There are hdim direction vectors (one for each hyperslab axis) with vdim elements. The direction vectors are given in grid index points and must be linearly independent. The direction argument must be passed as an array direction[vdim_index + hdim_index*vdim] (vdim is the fastest changing dimension).

The origin and extent can be given in either physical coordinates or grid points – for the ﬁrst case a coordinate system needs to be given to do the mapping onto the underlying grid. For the second case, integer extents can be given as negative values meaning that the hyperslab mapping should be deﬁned with the maximum possible extents (ie. the size of the underlying grid).

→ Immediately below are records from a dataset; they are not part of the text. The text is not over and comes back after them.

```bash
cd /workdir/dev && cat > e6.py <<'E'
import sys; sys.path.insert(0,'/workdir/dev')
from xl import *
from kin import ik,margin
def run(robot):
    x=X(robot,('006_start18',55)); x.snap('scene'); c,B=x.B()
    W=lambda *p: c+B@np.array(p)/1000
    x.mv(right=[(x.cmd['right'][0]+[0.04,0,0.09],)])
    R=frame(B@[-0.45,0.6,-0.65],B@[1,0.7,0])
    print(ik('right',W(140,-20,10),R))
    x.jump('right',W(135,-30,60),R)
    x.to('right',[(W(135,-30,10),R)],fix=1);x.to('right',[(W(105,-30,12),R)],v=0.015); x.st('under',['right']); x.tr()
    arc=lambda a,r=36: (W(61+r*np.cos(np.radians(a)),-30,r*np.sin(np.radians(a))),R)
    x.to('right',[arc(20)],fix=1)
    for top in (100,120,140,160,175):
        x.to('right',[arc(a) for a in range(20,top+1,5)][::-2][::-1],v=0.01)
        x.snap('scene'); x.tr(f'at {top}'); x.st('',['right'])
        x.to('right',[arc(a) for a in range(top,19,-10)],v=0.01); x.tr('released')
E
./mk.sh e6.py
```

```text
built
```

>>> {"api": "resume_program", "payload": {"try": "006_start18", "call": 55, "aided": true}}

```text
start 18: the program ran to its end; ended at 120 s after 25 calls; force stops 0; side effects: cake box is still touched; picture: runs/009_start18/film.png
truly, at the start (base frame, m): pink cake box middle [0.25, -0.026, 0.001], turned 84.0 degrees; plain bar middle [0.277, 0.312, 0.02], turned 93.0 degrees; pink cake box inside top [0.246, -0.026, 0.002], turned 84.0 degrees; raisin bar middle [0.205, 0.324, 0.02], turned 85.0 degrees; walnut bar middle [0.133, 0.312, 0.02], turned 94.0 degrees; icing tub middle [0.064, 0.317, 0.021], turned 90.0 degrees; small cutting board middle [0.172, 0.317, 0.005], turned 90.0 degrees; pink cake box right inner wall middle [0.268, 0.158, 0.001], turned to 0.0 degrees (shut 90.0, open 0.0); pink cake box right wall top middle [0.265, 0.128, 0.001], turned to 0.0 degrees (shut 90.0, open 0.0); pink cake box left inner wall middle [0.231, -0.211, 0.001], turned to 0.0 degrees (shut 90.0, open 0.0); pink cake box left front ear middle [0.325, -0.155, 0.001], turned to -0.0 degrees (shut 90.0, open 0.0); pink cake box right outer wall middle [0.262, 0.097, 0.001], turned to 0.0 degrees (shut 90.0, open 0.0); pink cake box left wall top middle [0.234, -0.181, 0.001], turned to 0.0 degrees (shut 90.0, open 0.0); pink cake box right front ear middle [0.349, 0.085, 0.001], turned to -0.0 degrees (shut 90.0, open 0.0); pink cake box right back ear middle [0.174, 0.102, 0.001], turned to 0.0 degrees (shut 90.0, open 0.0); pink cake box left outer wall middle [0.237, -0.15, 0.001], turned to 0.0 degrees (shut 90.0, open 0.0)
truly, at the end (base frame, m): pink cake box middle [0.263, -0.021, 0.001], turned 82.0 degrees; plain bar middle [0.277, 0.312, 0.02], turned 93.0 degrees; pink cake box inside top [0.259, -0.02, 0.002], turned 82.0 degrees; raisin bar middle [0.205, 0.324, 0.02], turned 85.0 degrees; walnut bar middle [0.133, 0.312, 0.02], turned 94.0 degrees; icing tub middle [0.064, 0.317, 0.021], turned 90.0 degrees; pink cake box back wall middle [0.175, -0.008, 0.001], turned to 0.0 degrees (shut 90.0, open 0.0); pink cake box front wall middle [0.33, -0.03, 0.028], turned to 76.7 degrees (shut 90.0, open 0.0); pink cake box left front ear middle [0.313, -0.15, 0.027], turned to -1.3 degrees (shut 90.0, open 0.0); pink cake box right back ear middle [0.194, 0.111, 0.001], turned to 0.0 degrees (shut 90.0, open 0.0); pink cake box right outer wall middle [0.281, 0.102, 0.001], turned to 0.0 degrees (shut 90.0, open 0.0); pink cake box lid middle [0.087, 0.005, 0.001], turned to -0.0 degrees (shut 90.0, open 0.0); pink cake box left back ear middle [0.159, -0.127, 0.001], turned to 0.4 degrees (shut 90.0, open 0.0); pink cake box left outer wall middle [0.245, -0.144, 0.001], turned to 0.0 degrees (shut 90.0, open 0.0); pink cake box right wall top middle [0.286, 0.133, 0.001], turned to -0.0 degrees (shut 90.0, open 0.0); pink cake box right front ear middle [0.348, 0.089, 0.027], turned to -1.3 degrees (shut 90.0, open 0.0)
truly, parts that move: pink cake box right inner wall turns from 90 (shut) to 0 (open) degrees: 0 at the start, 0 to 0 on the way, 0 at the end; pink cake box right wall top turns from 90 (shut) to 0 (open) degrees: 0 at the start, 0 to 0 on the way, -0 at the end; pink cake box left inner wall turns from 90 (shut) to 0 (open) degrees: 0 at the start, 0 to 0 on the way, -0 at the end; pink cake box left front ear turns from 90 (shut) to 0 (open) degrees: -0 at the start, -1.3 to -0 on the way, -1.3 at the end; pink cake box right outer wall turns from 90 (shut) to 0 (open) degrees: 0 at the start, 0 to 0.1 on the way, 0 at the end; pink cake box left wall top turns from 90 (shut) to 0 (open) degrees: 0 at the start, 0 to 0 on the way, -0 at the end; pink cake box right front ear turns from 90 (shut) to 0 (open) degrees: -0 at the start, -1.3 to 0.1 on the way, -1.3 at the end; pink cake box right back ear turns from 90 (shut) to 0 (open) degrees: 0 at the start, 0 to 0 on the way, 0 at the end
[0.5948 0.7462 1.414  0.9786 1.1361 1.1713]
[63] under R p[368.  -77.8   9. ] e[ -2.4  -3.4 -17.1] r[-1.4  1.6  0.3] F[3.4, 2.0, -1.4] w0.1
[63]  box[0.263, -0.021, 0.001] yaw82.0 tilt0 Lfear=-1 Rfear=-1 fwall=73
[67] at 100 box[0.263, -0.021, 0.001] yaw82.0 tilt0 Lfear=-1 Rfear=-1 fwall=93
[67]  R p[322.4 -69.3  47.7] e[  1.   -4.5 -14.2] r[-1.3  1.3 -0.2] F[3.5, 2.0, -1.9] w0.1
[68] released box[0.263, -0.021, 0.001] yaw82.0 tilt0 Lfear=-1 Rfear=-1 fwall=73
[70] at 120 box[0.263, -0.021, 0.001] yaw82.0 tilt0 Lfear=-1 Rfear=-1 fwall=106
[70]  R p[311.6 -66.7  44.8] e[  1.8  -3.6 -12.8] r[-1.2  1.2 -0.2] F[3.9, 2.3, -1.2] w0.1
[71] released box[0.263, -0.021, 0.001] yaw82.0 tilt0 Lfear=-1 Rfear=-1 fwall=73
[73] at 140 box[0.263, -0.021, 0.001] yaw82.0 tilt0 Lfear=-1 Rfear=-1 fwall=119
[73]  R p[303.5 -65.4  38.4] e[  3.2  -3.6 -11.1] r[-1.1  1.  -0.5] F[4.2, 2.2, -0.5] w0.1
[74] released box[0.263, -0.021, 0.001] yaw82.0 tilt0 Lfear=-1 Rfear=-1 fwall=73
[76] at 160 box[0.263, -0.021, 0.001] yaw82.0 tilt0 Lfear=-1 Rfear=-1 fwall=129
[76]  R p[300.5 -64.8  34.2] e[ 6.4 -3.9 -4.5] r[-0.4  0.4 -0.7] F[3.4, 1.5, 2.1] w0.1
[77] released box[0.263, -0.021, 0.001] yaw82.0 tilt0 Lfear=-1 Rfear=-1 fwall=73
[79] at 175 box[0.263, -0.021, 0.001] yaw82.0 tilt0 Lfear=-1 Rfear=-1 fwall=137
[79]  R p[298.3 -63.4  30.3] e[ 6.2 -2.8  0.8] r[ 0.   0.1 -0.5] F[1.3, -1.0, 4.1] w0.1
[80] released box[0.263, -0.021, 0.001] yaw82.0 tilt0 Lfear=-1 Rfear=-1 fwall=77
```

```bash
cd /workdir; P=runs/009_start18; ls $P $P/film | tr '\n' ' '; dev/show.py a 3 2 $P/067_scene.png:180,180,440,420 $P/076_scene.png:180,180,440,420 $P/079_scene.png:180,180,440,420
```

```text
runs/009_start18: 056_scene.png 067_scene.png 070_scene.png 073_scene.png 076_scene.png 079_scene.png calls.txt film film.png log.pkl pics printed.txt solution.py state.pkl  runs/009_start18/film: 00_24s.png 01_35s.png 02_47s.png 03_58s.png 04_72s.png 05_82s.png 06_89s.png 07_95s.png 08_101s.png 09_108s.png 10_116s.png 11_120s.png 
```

The downsampling parameter denotes the downsampling factors for the hyperslab to be extracted/distributed. They are given in terms of grid points in each hyperslab direction. The downsampling parameter is optional – if NULL is passed here, no downsampling will be applied.

• CCTK_INT table_handle
A key/value table can be passed in via its handle to provide additional information to the hyperslab get/put routines about the hyperslab mapping. For example, there could be a tolerance parameter for hyperslabs which are not rectangular to the underlying grid. For grid points which oﬀset from the direction vectors, the tolerance would then specify a (plus/minus) oﬀset for the directions saying which points should still be included in the hyperslab space.

Another example could be whether to do interpolation between grid points or not.

Passing a table handle is optional, an invalid (negative) table handle denotes no additional table information.

• CCTK_FPOINTER conversion_fn
Reference to a user-deﬁned datatype conversion function.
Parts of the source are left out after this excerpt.